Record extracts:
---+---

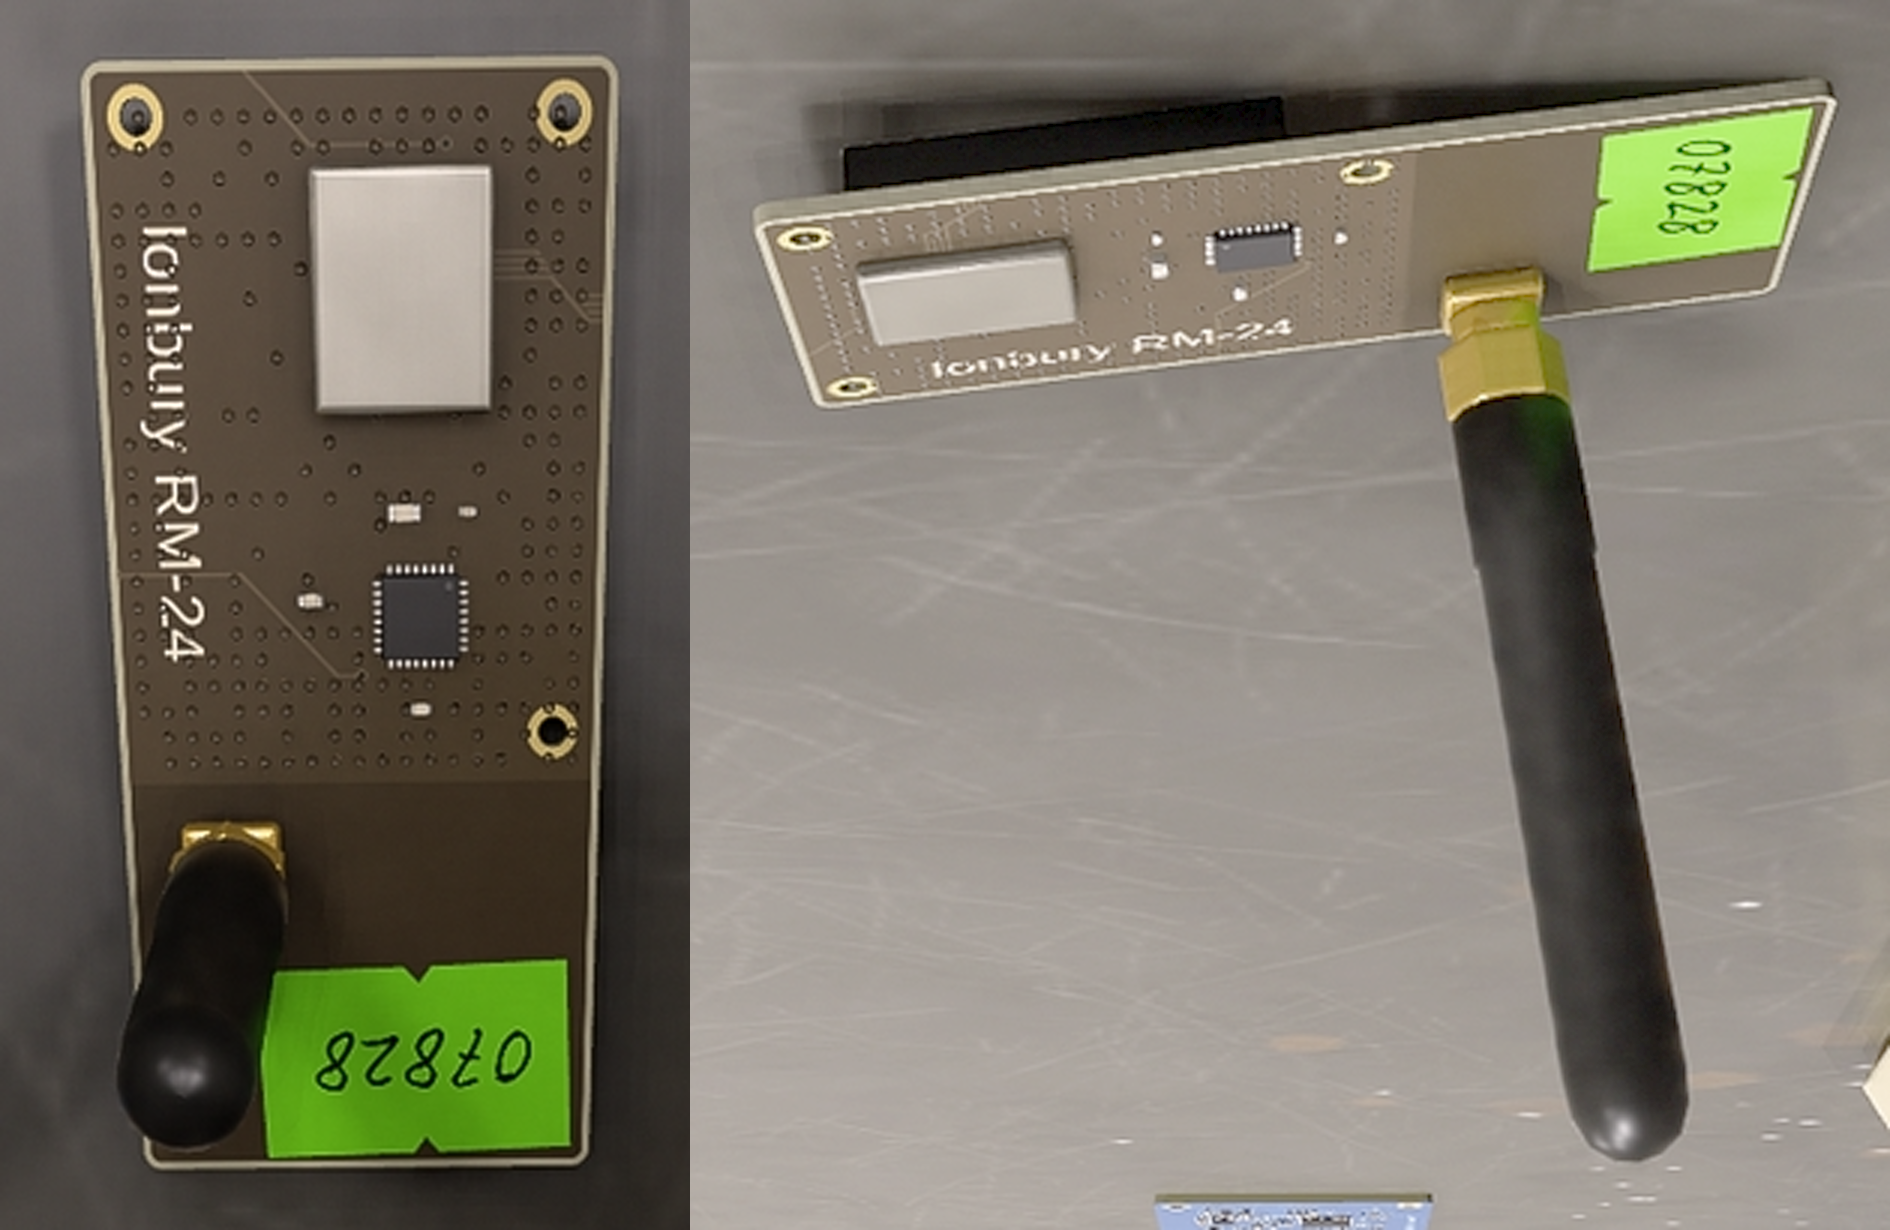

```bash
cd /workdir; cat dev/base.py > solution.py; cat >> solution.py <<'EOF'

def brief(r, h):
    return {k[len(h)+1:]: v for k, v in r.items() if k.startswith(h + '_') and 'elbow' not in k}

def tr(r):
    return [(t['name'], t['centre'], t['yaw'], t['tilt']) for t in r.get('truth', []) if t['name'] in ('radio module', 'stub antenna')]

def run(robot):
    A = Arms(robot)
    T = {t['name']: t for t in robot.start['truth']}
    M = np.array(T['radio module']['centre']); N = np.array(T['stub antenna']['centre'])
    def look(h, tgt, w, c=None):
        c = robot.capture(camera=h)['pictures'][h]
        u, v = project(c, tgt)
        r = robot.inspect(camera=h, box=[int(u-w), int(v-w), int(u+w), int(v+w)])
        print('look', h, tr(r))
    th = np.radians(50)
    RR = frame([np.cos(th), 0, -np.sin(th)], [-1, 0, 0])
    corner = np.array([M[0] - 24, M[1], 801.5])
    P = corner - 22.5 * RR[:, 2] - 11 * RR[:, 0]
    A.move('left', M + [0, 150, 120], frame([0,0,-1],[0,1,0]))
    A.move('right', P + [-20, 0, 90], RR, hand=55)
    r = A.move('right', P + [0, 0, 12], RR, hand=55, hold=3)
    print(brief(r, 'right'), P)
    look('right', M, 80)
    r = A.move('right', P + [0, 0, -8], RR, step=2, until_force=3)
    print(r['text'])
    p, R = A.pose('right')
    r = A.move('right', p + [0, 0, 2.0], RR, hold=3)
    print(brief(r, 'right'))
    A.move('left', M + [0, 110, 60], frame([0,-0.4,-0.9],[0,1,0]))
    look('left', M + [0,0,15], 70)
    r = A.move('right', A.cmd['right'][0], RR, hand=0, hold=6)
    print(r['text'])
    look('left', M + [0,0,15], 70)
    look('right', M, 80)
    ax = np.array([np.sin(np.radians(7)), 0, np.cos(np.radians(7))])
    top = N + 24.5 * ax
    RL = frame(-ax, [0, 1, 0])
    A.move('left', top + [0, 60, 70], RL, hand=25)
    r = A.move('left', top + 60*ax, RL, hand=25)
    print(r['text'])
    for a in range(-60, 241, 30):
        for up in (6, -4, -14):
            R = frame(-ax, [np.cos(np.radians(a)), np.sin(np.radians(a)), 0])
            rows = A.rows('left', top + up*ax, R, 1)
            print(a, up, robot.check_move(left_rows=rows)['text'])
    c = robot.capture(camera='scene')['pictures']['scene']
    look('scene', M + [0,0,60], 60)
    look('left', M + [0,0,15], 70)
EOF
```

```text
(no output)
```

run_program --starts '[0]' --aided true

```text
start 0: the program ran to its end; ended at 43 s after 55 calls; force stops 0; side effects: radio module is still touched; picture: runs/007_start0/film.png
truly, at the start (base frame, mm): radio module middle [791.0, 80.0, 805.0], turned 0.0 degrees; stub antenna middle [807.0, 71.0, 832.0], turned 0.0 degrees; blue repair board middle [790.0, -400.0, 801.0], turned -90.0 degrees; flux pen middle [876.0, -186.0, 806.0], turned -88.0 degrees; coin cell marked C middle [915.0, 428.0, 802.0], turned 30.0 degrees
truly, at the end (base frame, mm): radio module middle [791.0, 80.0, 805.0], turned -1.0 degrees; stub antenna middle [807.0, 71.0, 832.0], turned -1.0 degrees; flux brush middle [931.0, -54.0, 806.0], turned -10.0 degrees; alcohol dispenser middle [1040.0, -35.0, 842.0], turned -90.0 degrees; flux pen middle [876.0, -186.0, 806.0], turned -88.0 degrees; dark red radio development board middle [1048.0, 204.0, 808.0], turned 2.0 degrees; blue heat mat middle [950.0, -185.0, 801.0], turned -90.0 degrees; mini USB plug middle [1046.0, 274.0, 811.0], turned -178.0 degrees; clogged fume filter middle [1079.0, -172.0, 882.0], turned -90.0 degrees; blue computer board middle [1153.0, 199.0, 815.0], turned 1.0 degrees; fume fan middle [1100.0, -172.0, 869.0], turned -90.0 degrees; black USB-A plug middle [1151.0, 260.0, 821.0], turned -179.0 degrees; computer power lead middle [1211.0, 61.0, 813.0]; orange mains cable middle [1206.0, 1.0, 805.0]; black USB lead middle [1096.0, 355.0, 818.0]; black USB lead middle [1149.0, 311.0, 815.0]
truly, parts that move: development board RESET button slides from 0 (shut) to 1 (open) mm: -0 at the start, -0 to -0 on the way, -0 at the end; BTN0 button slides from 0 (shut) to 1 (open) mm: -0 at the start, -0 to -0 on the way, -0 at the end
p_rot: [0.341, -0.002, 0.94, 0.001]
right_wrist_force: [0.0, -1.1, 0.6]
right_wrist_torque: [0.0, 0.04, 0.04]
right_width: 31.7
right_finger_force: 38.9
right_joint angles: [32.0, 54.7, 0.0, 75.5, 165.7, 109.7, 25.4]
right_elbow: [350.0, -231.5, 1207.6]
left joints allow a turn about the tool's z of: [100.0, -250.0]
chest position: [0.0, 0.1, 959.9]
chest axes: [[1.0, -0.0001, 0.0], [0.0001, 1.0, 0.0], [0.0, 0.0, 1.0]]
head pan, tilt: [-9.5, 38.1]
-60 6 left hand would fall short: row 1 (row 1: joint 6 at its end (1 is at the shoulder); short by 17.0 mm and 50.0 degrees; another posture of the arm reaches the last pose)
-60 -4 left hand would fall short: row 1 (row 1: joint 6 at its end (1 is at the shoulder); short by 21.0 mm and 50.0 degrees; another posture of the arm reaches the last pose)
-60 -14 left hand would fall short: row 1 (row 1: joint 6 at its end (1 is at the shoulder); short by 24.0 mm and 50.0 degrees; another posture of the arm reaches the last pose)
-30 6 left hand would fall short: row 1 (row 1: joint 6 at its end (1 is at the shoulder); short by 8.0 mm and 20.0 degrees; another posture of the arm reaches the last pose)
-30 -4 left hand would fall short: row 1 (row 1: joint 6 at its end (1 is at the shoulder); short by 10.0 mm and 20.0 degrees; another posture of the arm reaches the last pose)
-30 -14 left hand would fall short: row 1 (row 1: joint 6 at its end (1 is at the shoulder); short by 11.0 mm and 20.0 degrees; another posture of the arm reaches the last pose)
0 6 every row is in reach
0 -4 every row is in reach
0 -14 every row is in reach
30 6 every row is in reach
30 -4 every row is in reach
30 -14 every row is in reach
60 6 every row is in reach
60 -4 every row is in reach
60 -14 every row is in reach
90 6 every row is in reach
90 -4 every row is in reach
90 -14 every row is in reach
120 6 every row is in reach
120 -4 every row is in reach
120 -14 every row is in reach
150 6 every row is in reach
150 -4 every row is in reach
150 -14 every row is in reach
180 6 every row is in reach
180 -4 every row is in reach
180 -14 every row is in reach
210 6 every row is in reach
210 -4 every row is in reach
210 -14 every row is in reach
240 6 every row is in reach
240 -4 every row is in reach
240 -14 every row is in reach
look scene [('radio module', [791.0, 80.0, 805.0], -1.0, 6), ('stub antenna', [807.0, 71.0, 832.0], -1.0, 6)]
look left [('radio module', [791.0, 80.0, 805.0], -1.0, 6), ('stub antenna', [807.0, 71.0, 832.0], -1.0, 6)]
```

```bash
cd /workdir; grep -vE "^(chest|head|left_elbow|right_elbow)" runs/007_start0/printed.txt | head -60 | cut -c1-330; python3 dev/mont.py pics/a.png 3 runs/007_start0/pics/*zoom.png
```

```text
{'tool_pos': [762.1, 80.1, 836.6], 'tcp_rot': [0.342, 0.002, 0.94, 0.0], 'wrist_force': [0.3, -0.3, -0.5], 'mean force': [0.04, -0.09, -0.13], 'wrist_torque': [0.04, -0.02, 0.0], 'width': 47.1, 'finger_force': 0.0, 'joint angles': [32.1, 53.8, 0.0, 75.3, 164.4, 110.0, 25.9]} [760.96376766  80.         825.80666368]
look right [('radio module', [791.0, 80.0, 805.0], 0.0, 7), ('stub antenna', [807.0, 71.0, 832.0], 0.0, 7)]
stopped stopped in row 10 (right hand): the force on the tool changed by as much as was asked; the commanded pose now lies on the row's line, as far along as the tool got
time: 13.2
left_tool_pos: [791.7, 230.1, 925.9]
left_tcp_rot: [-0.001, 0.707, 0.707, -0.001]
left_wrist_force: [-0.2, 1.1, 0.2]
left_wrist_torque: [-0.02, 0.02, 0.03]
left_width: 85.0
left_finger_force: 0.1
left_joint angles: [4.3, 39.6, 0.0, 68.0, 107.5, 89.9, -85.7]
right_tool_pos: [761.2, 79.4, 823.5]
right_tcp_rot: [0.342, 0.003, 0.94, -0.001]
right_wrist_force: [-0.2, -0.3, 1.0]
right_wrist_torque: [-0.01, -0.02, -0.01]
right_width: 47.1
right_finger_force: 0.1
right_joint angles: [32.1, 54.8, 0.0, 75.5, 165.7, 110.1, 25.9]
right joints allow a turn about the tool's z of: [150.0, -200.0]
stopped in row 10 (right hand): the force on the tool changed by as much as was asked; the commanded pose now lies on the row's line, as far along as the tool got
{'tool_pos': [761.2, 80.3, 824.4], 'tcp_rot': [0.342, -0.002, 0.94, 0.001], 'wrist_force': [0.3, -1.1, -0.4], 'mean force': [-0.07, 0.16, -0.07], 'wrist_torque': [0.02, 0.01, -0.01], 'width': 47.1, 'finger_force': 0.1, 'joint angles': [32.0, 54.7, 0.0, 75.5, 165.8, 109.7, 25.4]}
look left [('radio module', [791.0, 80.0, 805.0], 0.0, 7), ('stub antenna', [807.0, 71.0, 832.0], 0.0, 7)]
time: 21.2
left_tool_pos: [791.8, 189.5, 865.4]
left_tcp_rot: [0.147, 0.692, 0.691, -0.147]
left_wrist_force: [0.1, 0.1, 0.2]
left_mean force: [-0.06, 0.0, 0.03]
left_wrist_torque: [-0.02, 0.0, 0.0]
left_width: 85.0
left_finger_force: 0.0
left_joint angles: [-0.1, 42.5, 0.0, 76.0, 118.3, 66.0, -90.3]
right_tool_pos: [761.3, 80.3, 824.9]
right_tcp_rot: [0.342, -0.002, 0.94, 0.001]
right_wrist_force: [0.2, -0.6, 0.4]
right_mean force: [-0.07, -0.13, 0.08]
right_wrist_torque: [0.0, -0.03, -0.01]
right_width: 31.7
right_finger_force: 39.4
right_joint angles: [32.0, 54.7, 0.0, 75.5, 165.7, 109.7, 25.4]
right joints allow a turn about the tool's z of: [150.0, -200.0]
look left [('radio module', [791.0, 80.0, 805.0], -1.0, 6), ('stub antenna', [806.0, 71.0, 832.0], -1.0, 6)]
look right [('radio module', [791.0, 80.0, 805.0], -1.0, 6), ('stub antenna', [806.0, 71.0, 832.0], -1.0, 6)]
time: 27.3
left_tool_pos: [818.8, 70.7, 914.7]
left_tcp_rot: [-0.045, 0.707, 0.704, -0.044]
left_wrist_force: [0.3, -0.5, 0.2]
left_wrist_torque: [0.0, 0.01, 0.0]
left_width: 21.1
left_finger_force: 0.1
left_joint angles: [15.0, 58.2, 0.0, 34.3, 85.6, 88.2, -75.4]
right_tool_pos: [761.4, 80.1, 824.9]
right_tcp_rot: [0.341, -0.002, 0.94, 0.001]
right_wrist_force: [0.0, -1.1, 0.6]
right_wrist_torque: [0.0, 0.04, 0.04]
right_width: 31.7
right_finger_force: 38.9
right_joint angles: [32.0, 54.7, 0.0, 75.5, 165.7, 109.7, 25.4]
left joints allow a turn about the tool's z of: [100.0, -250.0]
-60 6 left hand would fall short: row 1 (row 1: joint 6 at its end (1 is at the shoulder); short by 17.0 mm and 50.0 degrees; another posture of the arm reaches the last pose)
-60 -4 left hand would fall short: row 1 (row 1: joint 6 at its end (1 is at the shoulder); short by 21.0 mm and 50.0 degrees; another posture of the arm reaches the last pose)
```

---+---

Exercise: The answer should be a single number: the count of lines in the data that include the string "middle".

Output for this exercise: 2